Is there really such a thing as a mid-life crisis? Well, I wouldn't actually call it a "crisis," but rather a wake-up call that seems to occur when people hit their mid to late 40's. Why? Well, simply stated it has a lot do with the gift of finally having some time to think.
The fact is that in our 20's and 30's most of us are so busy establishing our careers, finding a partner, buying a house, and having babies, that we rarely have time to think beyond our family's immediate needs. Then a funny thing happens in our 40's when we hit the half-way point of our life expectancy-- our kids become more independent, our careers are more established, and we start to see not just our parents, but some of our own peers get sick and die, which inevitably forces us to face our own mortality and find answers to some big questions, and I do mean BIG questions like:
1. What's the point of it all?
2. Am I really happy?
3. What have I done with my life thus far?
4. What's my real purpose here?
5. What do I want to do going forward?
As we work through these questions, not everyone is going to decide to change life partners. Some just want to move to a different location or change careers, some want to modify how they spend their money or how they spend their free time. Inevitably, however, when you are part of a family, these kinds of major changes don't happen in a vacuum-- it only takes one person's desire for change to have a drastic impact on everyone around them. I call this the ripple effect-- and sadly, not everyone is going to be 100% on board with the waves of change, so they will resist any modification to life as they know it. This is what often leads to an unforeseen chain of events that 9 out of 10 times results in the need to restructure family ties, and that is what I then have to address every day as a divorce lawyer.
Interestingly enough, most divorces are actually initiated by women, not men. The current stats show that over 65% of divorces after age 50 are filed by women-- and I think this number will continue to increase as our financial independence and life style options continue to grow because let's face it-- 100 years ago a woman's life expectancy was only 40, whereas today it is 80; meanwhile, our work options outside the home were almost nonexistent a century ago, and yet in the 21st century (as of 2008 to be exact) women in their early 20's and 30's are now better educated and are out-earning their male counterparts resulting in the growing realization that staying married in order to survive and/or raise children really is a choice, not a necessity.

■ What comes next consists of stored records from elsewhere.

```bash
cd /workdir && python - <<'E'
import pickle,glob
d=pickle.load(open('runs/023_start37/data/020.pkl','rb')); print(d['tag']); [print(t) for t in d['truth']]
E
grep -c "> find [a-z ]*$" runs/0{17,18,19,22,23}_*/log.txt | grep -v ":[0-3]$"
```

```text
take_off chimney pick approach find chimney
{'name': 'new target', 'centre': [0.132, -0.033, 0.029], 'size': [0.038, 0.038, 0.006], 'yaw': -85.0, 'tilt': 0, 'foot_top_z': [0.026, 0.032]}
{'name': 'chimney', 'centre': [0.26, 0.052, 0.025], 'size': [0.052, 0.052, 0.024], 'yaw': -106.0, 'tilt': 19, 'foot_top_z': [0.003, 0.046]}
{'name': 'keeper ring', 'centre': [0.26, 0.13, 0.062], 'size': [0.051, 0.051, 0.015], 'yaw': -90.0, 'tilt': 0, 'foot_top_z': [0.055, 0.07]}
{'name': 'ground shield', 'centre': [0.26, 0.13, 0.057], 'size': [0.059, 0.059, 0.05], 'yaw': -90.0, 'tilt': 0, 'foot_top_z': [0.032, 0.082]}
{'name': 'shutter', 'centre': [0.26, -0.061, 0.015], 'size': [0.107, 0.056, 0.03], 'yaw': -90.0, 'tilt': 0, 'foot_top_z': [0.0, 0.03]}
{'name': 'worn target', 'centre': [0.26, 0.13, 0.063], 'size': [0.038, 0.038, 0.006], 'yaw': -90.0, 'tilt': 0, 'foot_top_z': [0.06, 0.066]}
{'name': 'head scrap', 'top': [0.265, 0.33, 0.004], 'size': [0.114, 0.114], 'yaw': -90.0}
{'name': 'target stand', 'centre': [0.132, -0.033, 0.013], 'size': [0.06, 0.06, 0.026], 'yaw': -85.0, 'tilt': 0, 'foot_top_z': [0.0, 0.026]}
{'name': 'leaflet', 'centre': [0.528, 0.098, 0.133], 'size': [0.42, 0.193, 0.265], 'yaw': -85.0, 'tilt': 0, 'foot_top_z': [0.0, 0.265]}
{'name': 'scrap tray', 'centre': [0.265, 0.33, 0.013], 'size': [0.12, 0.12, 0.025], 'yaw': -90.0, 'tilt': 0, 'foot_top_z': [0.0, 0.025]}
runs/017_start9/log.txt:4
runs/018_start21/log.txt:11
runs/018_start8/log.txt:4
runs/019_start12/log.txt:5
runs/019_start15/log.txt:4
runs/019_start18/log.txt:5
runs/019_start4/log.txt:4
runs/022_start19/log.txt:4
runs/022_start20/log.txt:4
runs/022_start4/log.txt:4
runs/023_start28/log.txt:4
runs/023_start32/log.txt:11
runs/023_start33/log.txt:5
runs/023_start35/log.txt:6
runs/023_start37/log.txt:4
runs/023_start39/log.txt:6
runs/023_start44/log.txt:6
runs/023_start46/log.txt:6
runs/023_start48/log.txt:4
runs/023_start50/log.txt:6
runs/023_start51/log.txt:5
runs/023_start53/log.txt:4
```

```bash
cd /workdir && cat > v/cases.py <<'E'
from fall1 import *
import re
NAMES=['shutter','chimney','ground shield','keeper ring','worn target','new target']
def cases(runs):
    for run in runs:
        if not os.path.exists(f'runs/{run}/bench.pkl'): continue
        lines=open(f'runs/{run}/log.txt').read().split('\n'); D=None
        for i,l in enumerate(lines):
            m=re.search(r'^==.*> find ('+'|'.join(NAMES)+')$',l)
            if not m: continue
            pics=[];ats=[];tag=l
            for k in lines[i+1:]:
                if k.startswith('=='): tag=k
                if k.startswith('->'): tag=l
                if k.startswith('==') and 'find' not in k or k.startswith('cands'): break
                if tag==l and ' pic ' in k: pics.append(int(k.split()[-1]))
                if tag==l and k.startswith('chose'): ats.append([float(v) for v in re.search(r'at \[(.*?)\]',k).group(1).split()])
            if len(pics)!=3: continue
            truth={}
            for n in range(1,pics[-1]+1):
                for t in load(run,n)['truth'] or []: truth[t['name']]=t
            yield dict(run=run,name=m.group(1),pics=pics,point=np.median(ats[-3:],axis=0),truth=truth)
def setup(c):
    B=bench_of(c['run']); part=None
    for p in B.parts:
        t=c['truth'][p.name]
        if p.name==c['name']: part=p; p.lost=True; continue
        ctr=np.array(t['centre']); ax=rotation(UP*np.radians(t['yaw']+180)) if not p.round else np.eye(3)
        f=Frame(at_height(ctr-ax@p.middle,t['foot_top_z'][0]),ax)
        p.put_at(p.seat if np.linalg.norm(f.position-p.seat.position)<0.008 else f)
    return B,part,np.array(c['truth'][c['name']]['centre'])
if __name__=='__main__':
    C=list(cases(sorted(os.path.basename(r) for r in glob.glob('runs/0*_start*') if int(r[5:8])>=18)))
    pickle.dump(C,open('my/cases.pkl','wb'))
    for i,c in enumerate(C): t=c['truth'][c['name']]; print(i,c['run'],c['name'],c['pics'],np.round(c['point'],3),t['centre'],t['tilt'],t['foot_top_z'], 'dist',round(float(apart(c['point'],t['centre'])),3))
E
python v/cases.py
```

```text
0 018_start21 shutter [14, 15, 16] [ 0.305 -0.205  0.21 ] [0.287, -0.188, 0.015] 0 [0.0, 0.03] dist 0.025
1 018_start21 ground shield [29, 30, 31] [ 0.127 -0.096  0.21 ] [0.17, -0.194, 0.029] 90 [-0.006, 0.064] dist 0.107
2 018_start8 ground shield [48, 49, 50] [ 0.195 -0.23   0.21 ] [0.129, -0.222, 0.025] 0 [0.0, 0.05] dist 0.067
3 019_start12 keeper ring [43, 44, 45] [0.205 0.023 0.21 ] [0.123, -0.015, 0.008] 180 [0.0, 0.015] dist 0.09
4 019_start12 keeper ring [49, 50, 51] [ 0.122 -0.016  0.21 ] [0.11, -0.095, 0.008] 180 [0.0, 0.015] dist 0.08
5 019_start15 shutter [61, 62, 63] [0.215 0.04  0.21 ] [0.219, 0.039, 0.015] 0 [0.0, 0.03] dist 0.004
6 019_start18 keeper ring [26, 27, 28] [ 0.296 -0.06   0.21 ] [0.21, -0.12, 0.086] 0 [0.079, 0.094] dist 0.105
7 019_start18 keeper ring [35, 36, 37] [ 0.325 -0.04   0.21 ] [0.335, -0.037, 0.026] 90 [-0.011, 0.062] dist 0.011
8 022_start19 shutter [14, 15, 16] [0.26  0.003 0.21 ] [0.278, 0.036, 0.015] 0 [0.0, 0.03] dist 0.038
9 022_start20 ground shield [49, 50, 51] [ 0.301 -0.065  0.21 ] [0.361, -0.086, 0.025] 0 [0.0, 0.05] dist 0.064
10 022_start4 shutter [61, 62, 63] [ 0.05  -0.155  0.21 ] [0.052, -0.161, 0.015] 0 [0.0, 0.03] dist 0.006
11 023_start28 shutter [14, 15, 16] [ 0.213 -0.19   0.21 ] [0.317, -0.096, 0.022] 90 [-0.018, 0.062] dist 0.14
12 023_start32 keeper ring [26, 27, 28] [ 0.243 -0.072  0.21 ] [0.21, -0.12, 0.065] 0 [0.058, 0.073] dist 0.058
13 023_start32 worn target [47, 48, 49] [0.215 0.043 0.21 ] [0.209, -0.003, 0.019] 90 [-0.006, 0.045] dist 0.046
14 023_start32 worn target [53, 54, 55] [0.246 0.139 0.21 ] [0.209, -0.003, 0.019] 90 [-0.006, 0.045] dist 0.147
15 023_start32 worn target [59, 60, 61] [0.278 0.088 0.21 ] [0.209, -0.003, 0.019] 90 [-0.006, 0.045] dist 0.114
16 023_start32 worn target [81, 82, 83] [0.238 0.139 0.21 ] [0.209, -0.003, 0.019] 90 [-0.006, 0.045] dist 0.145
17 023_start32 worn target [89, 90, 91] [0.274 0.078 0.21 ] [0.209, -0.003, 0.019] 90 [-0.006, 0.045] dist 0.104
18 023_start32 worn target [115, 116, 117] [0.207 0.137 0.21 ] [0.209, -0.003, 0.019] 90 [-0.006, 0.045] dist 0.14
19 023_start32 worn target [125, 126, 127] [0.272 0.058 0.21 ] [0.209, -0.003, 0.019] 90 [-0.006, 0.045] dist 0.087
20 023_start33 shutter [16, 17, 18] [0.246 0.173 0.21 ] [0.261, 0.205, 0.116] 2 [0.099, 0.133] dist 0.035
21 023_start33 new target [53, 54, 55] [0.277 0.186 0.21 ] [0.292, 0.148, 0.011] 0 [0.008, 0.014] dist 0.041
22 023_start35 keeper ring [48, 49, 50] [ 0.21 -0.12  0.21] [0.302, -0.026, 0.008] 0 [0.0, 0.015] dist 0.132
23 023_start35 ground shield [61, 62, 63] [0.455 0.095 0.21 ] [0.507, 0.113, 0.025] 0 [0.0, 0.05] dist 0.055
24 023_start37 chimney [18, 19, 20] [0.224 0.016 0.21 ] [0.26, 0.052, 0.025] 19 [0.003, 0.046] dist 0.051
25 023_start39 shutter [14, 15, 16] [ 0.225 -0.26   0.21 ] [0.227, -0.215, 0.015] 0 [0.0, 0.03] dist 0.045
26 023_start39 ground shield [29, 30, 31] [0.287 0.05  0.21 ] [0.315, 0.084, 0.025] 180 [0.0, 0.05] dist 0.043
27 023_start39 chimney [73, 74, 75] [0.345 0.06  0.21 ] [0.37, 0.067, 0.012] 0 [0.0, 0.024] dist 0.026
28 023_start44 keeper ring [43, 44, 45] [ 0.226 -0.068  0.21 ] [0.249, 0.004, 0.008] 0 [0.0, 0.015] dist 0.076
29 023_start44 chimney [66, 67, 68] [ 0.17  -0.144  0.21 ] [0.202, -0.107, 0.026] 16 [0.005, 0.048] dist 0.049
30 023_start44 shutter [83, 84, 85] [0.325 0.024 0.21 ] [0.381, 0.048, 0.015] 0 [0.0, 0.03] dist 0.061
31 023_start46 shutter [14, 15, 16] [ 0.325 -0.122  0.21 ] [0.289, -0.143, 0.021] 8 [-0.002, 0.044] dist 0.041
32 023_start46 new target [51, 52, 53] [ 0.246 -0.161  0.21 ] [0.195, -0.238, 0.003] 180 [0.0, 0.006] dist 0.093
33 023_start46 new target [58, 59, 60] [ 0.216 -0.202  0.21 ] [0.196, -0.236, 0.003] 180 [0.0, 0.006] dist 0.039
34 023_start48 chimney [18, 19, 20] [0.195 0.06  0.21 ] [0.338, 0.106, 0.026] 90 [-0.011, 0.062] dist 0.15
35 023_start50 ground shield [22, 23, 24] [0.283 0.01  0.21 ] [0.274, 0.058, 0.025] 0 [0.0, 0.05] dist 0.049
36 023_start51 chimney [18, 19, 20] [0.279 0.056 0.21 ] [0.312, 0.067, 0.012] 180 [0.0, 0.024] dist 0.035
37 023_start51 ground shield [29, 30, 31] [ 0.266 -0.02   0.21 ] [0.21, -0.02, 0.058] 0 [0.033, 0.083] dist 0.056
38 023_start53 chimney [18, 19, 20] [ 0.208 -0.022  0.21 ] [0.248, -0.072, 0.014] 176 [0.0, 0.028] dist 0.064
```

Another point that I had not considered until I read "The Female Brain," is that hormones play a huge part into how a woman's brain functions, and as more studies have been conducted, they have learned that indeed as the "mommy brain" phases out and the fog starts to clear, we do become less tolerant of always sacrificing our needs for the benefit of all those around us. In our 40's and well into our 50's we start to really advocate for ourselves and indulge in our own desires more, and even though I have yet to reach menopause, I can already see how far less tolerant I am of miserable situations compared to 10 years ago-- life is simply too short to keep putting up with b.s. and many my age share this point of view.
So, maybe now you can start to understand why in my industry we see such a huge spike in divorces around the mid-life timeframe, which for a variety of reasons causes people to re-evaluate their lives and find the courage to make drastic changes where necessary. Personally, I don't see this is as a "crisis" at all, but rather an opportunity to re-assess where we are and address the problem areas in our lives that are preventing us from finding true peace and happiness. If your life partner chooses to be part of the solution, that is fantastic, and if not, oh well... sometimes you have to let part of your life go so that something better can come along. Just know you are not alone, and no matter how it all plays out, this too shall pass.